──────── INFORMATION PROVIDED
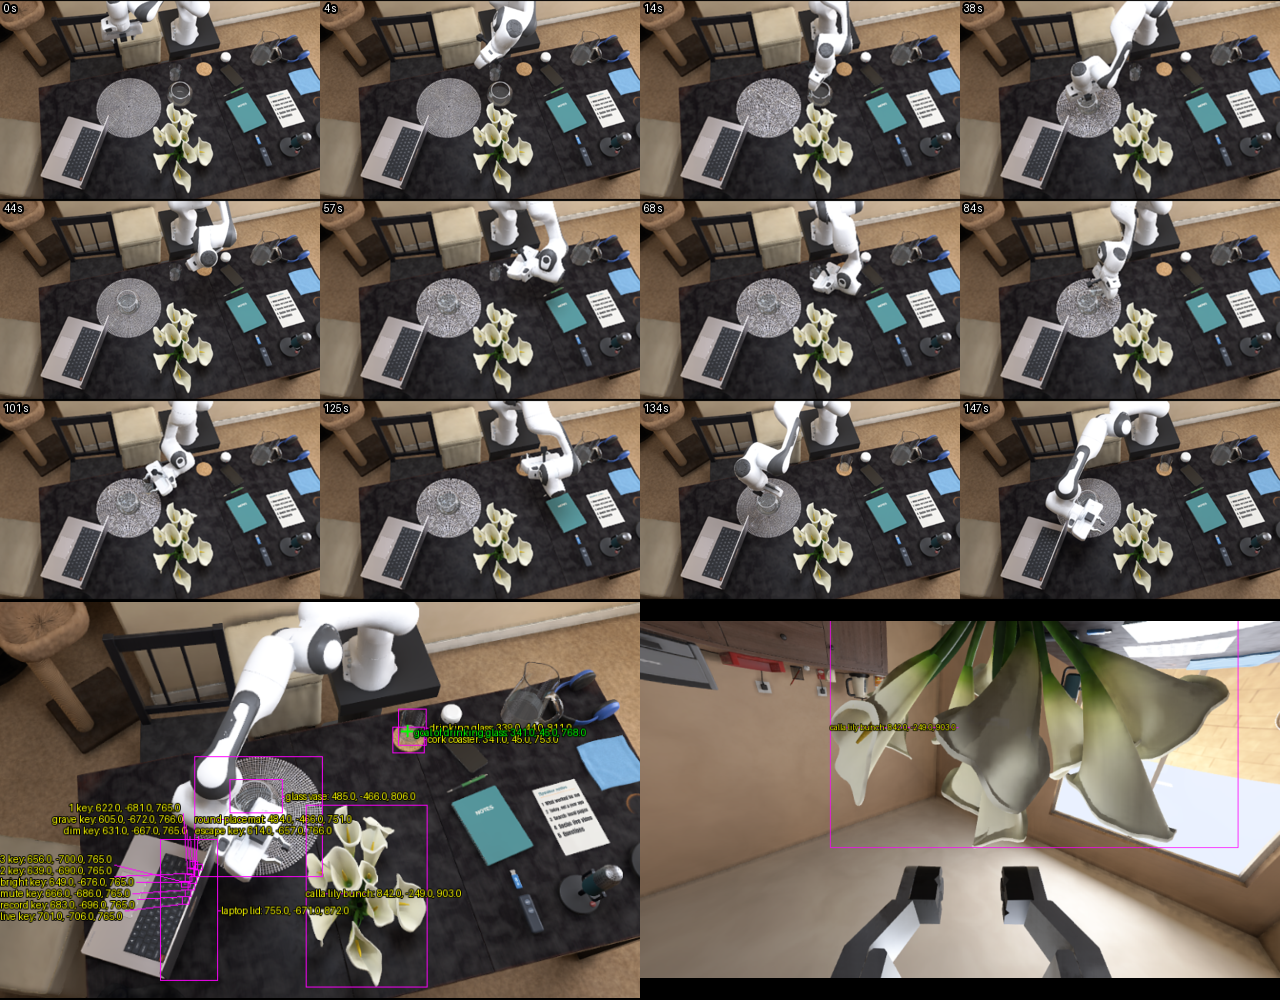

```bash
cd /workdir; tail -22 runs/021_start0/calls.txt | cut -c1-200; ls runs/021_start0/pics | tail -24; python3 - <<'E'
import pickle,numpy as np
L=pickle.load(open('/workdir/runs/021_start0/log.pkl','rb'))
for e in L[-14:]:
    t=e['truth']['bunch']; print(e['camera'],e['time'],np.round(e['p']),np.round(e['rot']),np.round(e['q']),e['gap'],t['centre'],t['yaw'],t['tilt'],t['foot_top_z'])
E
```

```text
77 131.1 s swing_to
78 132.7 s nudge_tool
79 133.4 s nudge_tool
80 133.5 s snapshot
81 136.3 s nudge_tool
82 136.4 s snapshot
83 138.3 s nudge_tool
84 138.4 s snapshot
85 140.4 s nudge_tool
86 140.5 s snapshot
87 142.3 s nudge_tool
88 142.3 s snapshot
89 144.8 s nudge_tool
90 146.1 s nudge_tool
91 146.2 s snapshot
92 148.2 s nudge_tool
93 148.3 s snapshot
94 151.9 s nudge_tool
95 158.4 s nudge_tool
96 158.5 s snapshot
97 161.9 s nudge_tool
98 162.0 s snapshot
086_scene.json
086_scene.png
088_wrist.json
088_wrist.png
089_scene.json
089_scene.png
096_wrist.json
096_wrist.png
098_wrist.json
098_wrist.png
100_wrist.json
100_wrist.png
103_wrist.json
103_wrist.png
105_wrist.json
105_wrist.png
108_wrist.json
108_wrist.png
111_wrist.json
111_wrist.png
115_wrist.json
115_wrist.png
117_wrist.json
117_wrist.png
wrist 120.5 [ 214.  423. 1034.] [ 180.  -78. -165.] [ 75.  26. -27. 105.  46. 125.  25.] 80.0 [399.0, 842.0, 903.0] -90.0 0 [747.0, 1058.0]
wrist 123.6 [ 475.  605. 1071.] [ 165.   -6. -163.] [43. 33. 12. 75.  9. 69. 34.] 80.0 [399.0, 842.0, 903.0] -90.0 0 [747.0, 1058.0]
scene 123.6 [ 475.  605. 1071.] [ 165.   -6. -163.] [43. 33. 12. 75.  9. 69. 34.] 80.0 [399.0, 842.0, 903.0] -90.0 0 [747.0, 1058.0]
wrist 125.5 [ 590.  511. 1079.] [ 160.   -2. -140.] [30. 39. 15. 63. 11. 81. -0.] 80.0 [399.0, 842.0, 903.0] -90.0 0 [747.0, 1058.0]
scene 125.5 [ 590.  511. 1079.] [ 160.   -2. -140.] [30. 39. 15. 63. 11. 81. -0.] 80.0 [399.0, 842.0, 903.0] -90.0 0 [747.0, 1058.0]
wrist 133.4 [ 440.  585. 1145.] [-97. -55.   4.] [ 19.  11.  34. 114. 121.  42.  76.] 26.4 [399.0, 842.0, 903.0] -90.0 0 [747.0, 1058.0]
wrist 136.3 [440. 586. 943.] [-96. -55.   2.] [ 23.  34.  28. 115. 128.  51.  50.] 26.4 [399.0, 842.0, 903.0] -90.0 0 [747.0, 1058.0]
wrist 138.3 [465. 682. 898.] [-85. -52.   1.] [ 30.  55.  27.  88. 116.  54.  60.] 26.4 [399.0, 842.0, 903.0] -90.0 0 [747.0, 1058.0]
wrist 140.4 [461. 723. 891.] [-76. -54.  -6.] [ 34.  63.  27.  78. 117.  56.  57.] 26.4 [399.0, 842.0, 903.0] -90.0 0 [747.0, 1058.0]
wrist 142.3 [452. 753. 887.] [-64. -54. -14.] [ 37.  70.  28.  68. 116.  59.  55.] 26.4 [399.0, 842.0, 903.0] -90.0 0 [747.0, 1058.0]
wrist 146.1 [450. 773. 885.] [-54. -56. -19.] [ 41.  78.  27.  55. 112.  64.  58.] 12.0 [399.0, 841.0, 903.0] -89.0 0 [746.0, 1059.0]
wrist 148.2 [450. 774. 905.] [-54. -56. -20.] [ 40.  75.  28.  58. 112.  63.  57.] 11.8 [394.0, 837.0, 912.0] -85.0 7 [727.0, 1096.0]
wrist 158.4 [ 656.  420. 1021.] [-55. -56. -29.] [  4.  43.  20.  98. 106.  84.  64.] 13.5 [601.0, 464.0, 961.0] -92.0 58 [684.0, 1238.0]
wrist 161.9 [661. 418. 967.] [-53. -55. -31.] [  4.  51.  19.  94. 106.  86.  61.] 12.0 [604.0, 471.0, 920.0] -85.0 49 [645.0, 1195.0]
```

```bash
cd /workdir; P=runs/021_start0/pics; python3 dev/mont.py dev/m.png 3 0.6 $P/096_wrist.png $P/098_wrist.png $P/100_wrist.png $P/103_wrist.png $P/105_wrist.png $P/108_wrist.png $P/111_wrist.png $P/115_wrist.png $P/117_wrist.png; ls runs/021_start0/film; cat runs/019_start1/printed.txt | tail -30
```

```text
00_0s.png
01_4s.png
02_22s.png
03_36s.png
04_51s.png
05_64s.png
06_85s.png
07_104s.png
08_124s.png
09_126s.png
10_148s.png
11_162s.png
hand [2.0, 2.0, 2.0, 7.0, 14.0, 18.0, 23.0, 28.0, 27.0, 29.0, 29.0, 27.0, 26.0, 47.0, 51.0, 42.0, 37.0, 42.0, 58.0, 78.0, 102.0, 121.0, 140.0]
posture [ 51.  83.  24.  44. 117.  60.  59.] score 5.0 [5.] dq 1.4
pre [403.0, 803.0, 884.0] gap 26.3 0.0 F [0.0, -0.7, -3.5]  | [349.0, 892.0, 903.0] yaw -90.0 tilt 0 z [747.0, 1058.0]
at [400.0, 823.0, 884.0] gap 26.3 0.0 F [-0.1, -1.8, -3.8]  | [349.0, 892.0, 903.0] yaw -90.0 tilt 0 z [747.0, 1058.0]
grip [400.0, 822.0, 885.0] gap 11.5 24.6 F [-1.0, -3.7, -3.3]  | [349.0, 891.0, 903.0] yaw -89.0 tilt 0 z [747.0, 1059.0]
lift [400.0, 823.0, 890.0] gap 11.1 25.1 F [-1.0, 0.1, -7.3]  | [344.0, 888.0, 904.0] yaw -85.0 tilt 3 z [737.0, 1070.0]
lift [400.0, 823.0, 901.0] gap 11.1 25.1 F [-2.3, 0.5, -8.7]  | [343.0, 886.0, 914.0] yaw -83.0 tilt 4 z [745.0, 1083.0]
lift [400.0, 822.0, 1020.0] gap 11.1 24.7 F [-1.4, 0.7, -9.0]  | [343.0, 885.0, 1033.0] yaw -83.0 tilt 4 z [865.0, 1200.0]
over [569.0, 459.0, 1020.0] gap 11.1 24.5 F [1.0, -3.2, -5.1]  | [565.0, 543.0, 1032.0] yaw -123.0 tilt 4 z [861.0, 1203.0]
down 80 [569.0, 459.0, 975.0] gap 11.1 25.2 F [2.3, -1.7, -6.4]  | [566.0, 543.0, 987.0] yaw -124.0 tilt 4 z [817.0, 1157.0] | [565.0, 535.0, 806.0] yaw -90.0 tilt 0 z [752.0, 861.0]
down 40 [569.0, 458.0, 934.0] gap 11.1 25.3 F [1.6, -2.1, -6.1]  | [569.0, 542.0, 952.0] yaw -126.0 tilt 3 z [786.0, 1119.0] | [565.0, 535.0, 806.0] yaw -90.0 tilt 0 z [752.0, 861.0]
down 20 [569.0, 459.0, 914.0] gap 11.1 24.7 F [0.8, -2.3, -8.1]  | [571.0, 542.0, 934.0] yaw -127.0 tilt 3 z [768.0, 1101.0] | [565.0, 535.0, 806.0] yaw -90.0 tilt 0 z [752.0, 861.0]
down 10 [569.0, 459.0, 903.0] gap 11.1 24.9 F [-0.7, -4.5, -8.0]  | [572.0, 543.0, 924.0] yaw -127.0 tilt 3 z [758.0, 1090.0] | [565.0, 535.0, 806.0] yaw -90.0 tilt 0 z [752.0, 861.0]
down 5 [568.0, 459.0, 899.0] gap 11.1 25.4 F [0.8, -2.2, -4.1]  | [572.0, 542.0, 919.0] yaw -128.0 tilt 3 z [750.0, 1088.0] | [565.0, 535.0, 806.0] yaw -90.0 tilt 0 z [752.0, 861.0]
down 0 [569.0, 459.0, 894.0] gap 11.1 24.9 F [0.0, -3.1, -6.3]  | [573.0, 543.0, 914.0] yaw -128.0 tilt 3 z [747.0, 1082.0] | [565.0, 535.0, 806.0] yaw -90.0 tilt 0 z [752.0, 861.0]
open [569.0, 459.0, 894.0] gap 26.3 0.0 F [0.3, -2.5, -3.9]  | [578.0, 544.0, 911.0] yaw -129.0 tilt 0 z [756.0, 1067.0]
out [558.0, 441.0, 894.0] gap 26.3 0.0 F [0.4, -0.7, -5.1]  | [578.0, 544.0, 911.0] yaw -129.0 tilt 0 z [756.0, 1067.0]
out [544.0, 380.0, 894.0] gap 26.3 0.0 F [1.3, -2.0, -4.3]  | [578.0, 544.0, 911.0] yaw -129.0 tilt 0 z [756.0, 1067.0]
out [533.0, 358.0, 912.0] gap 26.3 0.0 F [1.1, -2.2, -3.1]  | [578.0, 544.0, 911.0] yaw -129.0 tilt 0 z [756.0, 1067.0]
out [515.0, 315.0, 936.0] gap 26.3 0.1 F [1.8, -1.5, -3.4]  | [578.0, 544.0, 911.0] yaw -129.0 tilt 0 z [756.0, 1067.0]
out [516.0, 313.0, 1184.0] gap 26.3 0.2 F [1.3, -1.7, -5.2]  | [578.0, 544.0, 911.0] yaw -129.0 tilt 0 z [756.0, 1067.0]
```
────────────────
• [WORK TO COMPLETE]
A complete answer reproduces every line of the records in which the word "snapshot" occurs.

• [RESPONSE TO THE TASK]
80 133.5 s snapshot
82 136.4 s snapshot
84 138.4 s snapshot
86 140.5 s snapshot
88 142.3 s snapshot
91 146.2 s snapshot
93 148.3 s snapshot
96 158.5 s snapshot
98 162.0 s snapshot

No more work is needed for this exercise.